I took both gym and P.E., depending on which part of the country I was living in at the time. P.E. is a West Coast thing.
Gym shoes -- today’s athletic shoes. How they love to change the nomenclature to make things sound so much more important. We got along fine with tacky old gym shoes, and I still get along fine with my laceless $29 Ked’s no mater what I’m doing. Their scare tactics of “you must buy our $150 shoes made in China, which should sell for $25, or your back or feet will die.
And, by the way, why are all those fancy Dan shoes so damned expensive? They’re made in China or some other country where they pay slave labor wages. Could it be all the shipping costs and/or all that expensive advertising?
*Flunking gym was not an option, even for stupid kids! I guess P.E. must be much harder than gym.
As a wussy girl who was born athletically deprived. I would have flunked P.E. if I wouldn’t have had the guile to “schlump” when our posture was checked for Corrective Class eligibility. Miraculously, my curved back, stooped, rounded shoulders, one hip higher than the other and pigeon toes were instantly cured the second I was picked as the prefect Corrective candidate.

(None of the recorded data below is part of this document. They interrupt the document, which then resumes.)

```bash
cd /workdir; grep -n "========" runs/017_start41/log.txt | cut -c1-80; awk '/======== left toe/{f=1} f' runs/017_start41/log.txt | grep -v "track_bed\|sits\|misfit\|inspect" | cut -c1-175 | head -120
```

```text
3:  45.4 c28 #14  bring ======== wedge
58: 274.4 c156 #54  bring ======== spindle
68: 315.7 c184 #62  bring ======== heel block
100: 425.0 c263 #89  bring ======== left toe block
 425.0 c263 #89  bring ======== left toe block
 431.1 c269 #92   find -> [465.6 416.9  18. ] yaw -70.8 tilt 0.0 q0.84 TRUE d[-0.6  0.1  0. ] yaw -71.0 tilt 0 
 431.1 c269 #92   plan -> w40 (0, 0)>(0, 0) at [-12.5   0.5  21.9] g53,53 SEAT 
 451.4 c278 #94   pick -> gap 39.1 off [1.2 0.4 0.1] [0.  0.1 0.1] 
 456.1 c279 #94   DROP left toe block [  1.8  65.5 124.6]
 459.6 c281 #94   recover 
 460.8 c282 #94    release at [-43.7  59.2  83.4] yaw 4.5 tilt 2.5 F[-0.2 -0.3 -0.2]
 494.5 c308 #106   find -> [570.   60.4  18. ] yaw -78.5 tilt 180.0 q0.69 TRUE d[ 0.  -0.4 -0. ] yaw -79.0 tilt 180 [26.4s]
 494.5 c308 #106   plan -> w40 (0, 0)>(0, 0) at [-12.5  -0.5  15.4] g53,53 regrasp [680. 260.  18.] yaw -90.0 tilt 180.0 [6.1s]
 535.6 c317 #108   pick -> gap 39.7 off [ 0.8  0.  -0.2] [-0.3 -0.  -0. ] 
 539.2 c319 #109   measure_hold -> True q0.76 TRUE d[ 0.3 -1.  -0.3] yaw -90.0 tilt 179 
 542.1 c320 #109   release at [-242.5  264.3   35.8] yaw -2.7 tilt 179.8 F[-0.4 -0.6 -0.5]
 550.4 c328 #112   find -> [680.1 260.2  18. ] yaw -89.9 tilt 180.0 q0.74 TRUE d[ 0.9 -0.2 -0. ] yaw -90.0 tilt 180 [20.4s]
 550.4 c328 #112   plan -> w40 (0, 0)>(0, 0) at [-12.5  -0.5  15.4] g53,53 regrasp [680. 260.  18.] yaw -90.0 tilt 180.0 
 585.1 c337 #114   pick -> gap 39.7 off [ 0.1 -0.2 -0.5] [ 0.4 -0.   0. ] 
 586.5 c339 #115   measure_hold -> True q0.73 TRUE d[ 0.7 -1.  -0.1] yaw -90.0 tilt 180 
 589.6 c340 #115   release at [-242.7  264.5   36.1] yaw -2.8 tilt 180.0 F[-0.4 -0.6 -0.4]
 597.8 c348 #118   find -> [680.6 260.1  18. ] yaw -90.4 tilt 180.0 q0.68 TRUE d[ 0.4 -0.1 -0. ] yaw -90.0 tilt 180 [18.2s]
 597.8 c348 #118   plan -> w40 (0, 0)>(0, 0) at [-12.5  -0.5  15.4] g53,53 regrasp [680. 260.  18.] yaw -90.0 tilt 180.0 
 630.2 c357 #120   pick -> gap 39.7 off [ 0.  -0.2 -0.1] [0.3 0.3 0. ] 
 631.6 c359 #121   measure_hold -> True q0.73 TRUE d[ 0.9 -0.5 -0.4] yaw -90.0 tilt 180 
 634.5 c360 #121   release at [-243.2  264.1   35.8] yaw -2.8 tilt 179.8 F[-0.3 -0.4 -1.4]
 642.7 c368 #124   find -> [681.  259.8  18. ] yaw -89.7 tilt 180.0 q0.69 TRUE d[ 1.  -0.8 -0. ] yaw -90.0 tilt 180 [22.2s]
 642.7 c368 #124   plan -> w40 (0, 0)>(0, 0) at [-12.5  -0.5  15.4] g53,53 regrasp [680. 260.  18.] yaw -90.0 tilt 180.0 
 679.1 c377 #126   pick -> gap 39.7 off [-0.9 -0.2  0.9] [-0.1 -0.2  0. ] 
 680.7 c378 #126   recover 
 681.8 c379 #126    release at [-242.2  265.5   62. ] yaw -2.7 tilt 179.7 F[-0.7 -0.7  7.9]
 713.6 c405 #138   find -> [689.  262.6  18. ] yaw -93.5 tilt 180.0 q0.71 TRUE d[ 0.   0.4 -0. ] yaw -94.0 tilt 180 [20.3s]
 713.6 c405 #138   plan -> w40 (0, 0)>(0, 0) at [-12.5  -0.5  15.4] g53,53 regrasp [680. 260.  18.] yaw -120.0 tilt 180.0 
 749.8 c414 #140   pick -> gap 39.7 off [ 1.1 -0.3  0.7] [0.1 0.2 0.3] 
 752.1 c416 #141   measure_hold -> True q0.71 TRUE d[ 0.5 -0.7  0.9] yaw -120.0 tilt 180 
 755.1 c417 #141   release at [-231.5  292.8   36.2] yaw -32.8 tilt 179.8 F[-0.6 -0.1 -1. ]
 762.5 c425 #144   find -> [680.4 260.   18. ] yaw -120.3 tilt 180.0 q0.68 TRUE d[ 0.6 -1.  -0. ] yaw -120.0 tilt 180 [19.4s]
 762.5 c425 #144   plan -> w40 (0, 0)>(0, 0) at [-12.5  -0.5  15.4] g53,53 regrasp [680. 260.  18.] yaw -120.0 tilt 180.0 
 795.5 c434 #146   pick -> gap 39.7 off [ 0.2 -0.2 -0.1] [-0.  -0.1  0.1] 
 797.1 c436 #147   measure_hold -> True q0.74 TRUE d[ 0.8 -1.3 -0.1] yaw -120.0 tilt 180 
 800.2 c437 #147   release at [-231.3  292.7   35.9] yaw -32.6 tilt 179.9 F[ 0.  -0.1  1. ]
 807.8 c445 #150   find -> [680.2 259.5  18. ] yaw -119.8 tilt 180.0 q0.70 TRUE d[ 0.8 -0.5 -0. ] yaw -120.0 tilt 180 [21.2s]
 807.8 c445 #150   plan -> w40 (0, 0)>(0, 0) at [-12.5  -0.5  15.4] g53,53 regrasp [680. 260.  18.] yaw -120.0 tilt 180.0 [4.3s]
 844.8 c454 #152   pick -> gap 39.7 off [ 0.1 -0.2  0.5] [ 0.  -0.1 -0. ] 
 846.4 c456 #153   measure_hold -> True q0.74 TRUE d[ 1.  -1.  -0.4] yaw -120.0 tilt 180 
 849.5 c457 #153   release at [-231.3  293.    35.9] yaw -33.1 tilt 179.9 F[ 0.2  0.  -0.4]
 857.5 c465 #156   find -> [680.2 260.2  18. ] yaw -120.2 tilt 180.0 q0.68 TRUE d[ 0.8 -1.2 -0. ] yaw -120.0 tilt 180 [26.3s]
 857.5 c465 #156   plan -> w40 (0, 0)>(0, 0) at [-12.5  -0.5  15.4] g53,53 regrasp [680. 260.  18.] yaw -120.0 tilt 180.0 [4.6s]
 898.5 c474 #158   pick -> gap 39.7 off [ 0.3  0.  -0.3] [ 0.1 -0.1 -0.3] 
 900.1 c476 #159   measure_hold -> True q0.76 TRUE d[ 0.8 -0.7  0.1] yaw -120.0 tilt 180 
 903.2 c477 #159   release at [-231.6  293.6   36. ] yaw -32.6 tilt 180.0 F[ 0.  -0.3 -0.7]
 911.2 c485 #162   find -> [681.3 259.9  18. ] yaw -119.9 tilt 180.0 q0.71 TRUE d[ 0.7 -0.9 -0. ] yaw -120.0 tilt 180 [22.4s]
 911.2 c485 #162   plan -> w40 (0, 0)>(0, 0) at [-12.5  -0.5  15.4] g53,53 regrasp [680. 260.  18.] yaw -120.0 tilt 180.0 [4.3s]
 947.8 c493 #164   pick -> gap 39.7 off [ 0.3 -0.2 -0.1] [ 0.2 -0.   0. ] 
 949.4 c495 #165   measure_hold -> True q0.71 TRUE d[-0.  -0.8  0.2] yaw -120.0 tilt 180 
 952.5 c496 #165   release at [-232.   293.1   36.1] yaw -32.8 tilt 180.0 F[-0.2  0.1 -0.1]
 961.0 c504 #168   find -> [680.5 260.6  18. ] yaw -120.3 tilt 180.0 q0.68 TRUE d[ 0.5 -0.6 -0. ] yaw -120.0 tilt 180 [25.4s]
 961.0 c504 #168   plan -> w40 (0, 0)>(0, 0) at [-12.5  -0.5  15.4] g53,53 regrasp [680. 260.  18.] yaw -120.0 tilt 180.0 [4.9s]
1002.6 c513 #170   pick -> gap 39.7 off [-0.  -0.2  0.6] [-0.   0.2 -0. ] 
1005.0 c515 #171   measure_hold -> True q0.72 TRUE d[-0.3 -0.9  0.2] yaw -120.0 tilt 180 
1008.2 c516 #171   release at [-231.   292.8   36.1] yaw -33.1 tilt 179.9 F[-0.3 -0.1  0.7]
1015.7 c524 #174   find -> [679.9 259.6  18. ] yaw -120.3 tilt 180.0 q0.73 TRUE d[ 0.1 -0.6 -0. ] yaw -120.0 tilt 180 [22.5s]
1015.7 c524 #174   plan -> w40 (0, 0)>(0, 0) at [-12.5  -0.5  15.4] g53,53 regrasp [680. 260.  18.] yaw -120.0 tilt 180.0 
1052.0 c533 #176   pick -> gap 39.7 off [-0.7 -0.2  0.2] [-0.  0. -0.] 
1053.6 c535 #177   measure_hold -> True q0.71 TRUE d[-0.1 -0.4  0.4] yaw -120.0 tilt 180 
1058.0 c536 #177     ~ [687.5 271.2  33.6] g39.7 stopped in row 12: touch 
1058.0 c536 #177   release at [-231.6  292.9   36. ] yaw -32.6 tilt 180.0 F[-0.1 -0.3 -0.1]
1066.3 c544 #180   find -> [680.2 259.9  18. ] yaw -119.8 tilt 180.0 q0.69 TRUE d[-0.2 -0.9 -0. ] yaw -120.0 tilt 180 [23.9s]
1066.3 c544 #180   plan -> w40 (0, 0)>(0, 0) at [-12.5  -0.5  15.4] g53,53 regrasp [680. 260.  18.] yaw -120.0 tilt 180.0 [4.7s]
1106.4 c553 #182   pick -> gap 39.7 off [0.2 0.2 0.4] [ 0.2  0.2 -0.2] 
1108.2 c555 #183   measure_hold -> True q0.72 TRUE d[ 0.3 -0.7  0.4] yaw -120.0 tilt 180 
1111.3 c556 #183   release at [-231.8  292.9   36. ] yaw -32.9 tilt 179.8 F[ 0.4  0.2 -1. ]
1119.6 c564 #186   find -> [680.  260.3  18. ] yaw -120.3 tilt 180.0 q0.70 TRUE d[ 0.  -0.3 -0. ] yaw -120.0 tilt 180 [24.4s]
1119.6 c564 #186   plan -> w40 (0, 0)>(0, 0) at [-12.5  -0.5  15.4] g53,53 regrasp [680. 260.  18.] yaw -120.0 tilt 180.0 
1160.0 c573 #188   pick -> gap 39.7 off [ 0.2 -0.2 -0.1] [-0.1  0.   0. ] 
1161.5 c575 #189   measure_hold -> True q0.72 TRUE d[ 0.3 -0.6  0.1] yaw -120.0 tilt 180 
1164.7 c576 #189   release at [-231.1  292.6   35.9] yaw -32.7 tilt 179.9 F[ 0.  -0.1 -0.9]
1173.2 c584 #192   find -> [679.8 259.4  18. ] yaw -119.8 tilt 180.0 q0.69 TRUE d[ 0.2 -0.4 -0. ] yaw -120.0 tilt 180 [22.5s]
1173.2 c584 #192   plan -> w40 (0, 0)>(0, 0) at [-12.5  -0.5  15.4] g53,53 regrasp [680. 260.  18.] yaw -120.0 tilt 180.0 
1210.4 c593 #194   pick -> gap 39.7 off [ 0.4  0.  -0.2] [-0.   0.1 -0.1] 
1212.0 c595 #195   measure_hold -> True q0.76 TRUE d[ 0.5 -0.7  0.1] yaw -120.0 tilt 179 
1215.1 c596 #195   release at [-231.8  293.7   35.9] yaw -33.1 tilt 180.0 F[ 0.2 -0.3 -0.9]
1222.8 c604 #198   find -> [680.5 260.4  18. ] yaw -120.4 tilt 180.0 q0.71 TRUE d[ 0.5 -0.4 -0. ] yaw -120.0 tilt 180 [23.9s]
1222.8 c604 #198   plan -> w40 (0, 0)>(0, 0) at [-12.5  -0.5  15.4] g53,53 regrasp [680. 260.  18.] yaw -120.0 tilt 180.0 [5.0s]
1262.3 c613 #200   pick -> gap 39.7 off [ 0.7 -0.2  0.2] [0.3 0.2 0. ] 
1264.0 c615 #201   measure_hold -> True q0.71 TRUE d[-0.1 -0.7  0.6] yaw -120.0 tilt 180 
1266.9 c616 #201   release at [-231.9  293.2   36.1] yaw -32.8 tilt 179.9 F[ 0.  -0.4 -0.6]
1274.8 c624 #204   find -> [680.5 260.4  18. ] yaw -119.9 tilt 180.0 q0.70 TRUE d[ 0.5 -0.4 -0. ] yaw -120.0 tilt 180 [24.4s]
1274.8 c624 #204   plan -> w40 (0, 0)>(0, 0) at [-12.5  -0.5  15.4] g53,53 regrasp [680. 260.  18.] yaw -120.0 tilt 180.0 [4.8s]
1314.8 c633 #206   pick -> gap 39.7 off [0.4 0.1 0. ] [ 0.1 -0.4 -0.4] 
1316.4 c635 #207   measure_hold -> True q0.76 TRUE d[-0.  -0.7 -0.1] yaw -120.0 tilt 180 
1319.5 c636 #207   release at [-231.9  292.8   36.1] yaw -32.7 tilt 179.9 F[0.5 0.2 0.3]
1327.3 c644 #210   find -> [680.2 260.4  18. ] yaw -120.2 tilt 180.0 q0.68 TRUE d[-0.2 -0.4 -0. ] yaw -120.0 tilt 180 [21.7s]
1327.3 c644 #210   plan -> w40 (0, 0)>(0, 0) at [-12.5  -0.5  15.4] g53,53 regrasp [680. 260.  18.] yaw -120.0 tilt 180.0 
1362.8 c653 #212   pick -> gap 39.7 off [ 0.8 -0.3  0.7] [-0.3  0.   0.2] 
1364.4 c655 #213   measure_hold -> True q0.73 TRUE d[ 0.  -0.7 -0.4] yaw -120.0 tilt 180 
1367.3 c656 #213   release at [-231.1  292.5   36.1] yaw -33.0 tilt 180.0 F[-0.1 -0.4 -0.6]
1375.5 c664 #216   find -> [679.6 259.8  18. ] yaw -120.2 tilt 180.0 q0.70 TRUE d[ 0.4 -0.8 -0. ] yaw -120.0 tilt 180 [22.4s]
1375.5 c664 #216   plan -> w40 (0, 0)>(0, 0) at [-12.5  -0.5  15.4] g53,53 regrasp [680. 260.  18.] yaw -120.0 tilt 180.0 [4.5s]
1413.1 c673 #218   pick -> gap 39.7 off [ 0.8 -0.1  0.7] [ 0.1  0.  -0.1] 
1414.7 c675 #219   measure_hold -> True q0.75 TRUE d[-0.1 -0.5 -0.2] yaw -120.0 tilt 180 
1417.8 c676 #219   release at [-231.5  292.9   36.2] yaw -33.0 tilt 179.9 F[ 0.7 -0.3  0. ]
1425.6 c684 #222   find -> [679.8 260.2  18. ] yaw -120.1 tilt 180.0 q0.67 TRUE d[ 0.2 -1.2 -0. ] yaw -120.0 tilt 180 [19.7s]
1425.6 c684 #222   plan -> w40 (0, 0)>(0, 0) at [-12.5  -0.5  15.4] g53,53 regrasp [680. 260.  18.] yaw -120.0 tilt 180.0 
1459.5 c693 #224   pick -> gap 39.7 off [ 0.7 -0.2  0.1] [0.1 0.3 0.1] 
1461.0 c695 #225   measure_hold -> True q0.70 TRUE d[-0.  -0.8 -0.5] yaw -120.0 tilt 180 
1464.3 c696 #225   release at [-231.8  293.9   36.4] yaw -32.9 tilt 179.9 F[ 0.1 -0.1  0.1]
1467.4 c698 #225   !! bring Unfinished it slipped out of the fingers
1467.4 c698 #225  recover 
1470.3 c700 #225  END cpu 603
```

On the two gloriously magnificent days a week we didn’t have to dress for gym, we went out to the archery range where I became Deadeye Sandy, and learned a skill I never used again.
*We must have had horribly damaged psyches. What an archaic health system we had then. Remember school nurses? Ours wore a hat and everything.
*I thought that I was supposed to accomplish something before I was allowed to be proud of myself.
Now every student gets a gold star, deserving or not. And what’s with all the graduation ceremonies, where no one walks away without a commendation of some sort. Besides, they’re not graduating from anything; they’re simple moving to the next grade.
It’s no wonder we have so many underachieving employees who think they don’t have to do a damn thing to succeed. Constant praise from mothers and teachers taught them nothing on how to succeed in the real world.
*I just can't recall how bored we were without computers, Play Station, Nintendo, X-box or 270 digital TV cable stations.
I for one wish we would have had those things back then in the hope that it would have helped me become computer literate in today’s world.
*Where was the Benadryl and sterilization kit when I got that bee sting? I could have been killed!
When I was stung by a bee picking up a apple on the ground in Mrs. Langer’s back yard and shrieked for the entire world to hear, she came running out, told me to shut up, pulled out the stinger and said I should go back to playing with Kirk and I’d live.
*Remember when kids played 'king of the hill' on piles of gravel left on vacant construction sites, and when we got hurt, Mom pulled out a $.48-cent bottle of Mercurochrome (kids liked it better because it didn't sting like iodine did) and then we got our butt spanked.
Now it's a trip to the emergency room, followed by a 10-day dose of a $49 bottle of antibiotics, and then Mom calls the attorney to sue the contractor for leaving a horribly vicious pile of gravel where it was such a threat.
Only $49? That’s getting off cheap.
*We didn't act up at the neighbor's house either because if we did, we got our butt spanked there and then we got butt-spanked again when we got home.